В третьей главе работы «Скованный Парменид» Шестов затрагивает ту же тему: «Философия всегда хотела быть рефлексией, Besinnung, оглядкой… [которая], по своей сущности, исключает возможность и даже мысль о борьбе». О том, что Гуссерль сумел услышать его вопросы, Шестов рассказал Фондану:
Мне представлялось, что это единственный человек на свете, который имел право не понимать моих вопросов. И это один из немногих, которые их поняли, более того, которые услышали эти вопросы (Фондан, стр.93).
Через несколько дней после описанного обеда Шестов устраивает у себя прием в честь Гуссерля.
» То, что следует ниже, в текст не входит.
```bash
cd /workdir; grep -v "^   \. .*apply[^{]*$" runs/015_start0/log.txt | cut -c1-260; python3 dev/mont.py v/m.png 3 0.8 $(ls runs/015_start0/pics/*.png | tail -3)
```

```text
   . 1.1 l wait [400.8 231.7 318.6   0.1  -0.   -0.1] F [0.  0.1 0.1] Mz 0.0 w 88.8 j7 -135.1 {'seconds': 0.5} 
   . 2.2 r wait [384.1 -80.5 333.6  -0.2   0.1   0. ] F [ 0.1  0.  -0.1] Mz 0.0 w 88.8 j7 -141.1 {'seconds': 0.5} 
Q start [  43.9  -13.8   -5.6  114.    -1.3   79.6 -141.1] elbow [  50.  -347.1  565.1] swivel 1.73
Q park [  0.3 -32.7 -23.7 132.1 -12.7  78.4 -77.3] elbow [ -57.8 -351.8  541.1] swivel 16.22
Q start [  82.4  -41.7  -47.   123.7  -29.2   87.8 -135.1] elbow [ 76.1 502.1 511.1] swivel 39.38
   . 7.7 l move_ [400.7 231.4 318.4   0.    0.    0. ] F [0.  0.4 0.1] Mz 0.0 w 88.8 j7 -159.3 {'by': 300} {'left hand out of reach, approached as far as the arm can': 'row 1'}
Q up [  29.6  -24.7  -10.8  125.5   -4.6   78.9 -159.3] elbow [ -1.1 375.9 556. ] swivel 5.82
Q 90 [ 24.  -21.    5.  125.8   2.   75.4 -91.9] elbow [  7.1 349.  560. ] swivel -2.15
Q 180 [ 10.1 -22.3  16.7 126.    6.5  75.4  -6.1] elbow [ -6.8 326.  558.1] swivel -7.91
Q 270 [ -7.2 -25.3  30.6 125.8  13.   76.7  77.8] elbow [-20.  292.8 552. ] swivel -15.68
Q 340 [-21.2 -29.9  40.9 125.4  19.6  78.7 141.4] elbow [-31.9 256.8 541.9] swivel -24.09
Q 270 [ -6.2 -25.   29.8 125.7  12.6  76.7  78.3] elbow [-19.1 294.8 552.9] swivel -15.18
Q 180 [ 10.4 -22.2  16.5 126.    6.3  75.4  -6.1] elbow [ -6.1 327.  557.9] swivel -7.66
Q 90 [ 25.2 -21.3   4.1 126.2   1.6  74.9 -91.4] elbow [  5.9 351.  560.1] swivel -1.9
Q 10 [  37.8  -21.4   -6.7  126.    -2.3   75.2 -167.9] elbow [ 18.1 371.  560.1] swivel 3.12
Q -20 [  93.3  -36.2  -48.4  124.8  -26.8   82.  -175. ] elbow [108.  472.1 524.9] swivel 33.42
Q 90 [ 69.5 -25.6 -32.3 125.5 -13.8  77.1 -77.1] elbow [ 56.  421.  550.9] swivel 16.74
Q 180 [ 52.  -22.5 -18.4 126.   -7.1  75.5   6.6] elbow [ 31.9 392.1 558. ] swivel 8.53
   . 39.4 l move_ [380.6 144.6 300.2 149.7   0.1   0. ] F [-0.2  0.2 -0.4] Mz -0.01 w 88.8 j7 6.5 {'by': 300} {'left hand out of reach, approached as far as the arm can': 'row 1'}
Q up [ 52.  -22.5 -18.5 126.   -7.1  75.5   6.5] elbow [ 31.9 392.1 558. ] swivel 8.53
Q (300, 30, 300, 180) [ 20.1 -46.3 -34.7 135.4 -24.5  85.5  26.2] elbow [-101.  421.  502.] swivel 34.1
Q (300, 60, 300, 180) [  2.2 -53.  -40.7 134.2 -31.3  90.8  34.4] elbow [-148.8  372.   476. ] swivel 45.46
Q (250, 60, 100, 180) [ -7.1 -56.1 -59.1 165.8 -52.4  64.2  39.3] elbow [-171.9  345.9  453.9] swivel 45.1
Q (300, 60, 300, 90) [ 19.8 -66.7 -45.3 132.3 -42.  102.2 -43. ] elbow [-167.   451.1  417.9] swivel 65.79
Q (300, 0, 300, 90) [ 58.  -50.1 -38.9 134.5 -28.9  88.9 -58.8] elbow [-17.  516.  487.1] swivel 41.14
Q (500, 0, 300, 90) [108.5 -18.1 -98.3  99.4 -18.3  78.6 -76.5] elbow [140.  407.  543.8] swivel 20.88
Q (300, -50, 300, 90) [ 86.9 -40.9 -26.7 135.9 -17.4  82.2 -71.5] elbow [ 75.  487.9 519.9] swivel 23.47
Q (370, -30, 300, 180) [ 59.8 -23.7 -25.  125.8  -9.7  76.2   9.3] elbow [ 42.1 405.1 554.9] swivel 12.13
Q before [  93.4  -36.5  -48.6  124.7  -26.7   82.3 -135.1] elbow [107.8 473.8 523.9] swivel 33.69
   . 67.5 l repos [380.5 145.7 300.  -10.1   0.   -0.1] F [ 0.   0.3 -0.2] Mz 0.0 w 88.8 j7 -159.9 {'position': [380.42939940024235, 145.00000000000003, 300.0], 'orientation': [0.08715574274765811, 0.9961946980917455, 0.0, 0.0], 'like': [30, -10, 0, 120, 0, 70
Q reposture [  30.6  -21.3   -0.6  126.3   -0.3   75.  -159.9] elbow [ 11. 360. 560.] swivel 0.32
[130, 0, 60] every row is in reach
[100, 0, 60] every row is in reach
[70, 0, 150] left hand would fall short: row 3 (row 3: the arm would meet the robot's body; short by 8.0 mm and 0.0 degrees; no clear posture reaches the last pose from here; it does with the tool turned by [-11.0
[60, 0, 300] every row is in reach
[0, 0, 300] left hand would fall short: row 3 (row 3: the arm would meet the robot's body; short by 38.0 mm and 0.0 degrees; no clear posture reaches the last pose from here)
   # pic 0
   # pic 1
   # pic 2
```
Он пишет Лазареву:
Условился с Гуссерлем, что в воскресенье 3 марта в 4 часа дня он приходит ко мне, и я ему представлю русскую философскую мысль. ErgoВы должны приехать, ибо, в противном случае русская мысль не будет представлена. (27.02.1929).
Среди гостей, кроме Лазарева, были Р.Беспалова и Б.Фондан. Имена других гостей неизвестны. Затем 5 марта Шестовы были приглашены к Гуссерлю на чай, а 8 марта Гуссерль уехал из Парижа. О приглашении 5 марта сам Шестов не говорит в письмах, о нем упомянуто в «Hus- serl-Chronik» на стр.343. О посещении Гуссерля Шестов пишет матери и Герману:
Приезжал к нам, в Париж, профессор Гуссерль, у которого я был осенью, читал тут доклады. Потом был у меня два раза — раз обедал, а раз днем пришел. Очень было интересно — это один из самых замечательных философов в Германии, как Бергсон во Франции. Спроси Германа — он тебе о нем подробно расскажет. Потом был юбилей Милюкова — опять пришлось ходить на его чествования. Так что последние десять дней приходится вести светскую жизнь. Я не очень это люблю, да и некогда. Хорошо, впрочем, что не часто приходится столько бегать. (Матери, [7(?).03.1929]).
Был тут Гуссерль… Ему оказывали всякие почести, но, как он и сам думает, не дали себе труда очень вникать в его доклады. Оно и понятно — чтобы разобрать его, нужно знать его сочинения. Был он у меня два раза. Раз обедал и просидел вечер — я никого не пригласил, и мы беседовали с глазу на глаз, а другой раз я пригласил русских философов — и беседа была общая. Познакомился и с Hering'oM, который, по случаю приезда Гуссерля, тоже приезжал в Париж. Он, видно, был сердит — не успокоился.